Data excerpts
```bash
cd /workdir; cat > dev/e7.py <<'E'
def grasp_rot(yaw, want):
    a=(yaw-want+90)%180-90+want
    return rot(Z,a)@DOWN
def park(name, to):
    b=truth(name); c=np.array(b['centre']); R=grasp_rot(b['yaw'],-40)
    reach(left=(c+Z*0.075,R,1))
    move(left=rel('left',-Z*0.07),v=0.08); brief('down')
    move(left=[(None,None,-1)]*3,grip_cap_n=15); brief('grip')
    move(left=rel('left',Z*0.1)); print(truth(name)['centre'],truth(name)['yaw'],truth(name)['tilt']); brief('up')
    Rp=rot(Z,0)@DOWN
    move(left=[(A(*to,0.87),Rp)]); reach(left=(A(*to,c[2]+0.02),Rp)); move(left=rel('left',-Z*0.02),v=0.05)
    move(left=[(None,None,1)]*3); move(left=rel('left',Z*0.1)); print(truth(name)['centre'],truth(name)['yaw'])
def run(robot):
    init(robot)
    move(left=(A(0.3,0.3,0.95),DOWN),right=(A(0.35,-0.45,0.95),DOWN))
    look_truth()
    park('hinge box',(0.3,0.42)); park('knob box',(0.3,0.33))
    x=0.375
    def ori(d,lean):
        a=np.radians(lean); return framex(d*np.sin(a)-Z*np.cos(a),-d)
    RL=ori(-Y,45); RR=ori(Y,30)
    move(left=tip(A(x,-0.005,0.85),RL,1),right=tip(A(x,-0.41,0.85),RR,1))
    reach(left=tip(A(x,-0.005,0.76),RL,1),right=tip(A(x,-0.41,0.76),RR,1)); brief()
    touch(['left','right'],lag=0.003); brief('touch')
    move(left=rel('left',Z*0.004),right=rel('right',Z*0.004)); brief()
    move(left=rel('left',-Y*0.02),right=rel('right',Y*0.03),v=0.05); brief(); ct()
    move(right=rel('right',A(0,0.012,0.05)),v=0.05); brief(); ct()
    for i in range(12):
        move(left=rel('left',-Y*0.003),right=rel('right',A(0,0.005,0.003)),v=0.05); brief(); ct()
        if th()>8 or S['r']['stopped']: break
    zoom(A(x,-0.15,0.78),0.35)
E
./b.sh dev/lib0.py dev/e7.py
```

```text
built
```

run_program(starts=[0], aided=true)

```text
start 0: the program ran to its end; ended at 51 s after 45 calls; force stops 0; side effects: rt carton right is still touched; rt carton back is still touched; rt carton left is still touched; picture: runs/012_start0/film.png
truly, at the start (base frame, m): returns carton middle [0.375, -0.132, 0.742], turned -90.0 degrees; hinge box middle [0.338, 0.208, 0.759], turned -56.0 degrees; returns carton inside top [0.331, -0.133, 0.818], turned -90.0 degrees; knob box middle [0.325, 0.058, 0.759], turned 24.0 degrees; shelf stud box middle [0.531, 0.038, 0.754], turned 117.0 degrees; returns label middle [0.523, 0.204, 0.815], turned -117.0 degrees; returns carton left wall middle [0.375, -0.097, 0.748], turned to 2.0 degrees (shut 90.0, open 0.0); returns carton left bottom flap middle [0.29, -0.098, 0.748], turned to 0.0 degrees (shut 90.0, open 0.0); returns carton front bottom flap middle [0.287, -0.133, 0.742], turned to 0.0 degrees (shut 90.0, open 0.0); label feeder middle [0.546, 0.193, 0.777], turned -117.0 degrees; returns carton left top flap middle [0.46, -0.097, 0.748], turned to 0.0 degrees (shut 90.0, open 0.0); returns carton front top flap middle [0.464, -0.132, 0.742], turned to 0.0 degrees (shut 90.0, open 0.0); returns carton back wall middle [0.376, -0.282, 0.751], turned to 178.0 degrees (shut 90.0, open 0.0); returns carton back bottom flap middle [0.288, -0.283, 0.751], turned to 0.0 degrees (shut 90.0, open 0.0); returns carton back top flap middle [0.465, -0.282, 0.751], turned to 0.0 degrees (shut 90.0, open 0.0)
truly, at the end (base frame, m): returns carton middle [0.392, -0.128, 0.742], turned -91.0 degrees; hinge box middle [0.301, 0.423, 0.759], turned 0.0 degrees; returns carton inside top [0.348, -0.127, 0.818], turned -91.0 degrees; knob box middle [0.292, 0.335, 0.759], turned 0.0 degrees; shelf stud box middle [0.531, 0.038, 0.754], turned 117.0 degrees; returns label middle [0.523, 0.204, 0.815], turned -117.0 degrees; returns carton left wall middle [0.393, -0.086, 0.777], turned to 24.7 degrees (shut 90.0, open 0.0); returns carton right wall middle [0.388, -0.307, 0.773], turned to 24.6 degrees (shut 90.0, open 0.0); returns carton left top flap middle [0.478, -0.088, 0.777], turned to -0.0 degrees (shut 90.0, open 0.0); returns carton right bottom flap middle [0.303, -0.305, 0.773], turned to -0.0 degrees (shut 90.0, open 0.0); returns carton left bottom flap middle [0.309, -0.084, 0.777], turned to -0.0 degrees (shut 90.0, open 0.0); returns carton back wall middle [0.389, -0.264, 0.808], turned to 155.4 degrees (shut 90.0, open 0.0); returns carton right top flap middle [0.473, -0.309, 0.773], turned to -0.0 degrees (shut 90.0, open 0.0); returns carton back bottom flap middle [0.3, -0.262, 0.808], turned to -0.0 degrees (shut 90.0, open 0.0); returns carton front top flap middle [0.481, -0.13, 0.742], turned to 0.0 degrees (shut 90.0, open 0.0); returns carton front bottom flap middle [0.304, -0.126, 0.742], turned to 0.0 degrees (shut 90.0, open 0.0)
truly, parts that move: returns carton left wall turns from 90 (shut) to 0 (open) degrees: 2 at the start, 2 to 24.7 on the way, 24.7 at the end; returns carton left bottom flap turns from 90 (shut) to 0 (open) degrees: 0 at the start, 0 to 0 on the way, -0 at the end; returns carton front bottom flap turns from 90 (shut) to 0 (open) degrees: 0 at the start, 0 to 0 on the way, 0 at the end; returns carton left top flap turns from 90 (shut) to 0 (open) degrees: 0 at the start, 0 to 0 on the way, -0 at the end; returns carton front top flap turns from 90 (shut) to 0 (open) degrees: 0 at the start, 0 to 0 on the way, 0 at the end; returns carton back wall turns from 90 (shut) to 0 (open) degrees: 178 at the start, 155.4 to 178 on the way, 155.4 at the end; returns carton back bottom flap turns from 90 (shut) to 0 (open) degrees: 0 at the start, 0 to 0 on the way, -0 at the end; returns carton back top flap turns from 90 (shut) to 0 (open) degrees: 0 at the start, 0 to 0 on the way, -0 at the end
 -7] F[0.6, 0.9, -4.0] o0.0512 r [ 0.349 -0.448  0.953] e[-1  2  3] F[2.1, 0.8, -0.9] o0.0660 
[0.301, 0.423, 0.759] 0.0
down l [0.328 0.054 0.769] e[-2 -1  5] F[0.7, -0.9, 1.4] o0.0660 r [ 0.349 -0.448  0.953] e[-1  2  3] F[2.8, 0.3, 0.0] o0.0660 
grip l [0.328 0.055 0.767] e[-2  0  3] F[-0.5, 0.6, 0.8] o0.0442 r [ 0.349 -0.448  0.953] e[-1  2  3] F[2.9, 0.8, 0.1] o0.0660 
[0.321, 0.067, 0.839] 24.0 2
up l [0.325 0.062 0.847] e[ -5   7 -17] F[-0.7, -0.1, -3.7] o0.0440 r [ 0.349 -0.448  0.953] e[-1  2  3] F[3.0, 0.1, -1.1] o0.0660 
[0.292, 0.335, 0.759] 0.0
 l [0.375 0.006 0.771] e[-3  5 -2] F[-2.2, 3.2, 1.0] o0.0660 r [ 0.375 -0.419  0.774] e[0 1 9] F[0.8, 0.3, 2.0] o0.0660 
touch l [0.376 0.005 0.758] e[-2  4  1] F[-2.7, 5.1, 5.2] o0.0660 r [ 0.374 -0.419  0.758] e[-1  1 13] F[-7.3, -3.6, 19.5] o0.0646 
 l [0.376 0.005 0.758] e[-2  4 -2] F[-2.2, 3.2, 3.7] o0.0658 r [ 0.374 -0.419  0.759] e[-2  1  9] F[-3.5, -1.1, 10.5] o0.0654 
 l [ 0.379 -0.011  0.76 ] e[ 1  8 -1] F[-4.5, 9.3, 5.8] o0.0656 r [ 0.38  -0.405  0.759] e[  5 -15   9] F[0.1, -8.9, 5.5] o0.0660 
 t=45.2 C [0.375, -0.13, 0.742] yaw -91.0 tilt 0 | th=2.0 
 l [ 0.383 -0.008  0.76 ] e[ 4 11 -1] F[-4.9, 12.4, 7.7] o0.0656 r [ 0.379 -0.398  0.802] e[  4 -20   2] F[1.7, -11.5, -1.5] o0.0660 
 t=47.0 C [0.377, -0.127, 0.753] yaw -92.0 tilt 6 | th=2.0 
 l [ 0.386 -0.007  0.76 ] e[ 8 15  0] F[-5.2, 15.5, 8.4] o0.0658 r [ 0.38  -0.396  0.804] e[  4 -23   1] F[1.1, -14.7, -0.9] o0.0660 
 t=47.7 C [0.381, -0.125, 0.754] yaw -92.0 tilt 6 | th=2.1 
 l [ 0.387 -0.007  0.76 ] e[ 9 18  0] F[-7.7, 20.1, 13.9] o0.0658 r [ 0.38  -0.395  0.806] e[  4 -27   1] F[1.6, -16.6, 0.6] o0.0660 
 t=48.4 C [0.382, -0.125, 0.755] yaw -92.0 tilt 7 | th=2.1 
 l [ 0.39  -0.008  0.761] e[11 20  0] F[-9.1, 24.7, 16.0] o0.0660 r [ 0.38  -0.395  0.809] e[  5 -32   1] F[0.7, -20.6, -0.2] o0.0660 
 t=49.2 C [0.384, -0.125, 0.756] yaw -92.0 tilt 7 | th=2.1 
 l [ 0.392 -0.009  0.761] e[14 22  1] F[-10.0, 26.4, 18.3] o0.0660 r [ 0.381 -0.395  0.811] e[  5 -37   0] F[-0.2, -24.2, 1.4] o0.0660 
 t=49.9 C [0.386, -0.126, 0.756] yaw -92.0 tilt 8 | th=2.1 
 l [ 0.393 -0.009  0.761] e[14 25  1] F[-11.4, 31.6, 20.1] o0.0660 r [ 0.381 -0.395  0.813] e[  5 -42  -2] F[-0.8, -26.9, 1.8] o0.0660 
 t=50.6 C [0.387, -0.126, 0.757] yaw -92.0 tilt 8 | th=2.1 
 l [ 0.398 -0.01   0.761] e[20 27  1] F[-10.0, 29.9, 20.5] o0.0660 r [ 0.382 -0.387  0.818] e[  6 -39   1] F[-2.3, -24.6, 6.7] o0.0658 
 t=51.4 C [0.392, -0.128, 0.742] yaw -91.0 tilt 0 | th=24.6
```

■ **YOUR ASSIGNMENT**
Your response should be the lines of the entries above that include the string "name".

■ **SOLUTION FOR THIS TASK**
def park(name, to):
    b=truth(name); c=np.array(b['centre']); R=grasp_rot(b['yaw'],-40)
    move(left=rel('left',Z*0.1)); print(truth(name)['centre'],truth(name)['yaw'],truth(name)['tilt']); brief('up')
    move(left=[(None,None,1)]*3); move(left=rel('left',Z*0.1)); print(truth(name)['centre'],truth(name)['yaw'])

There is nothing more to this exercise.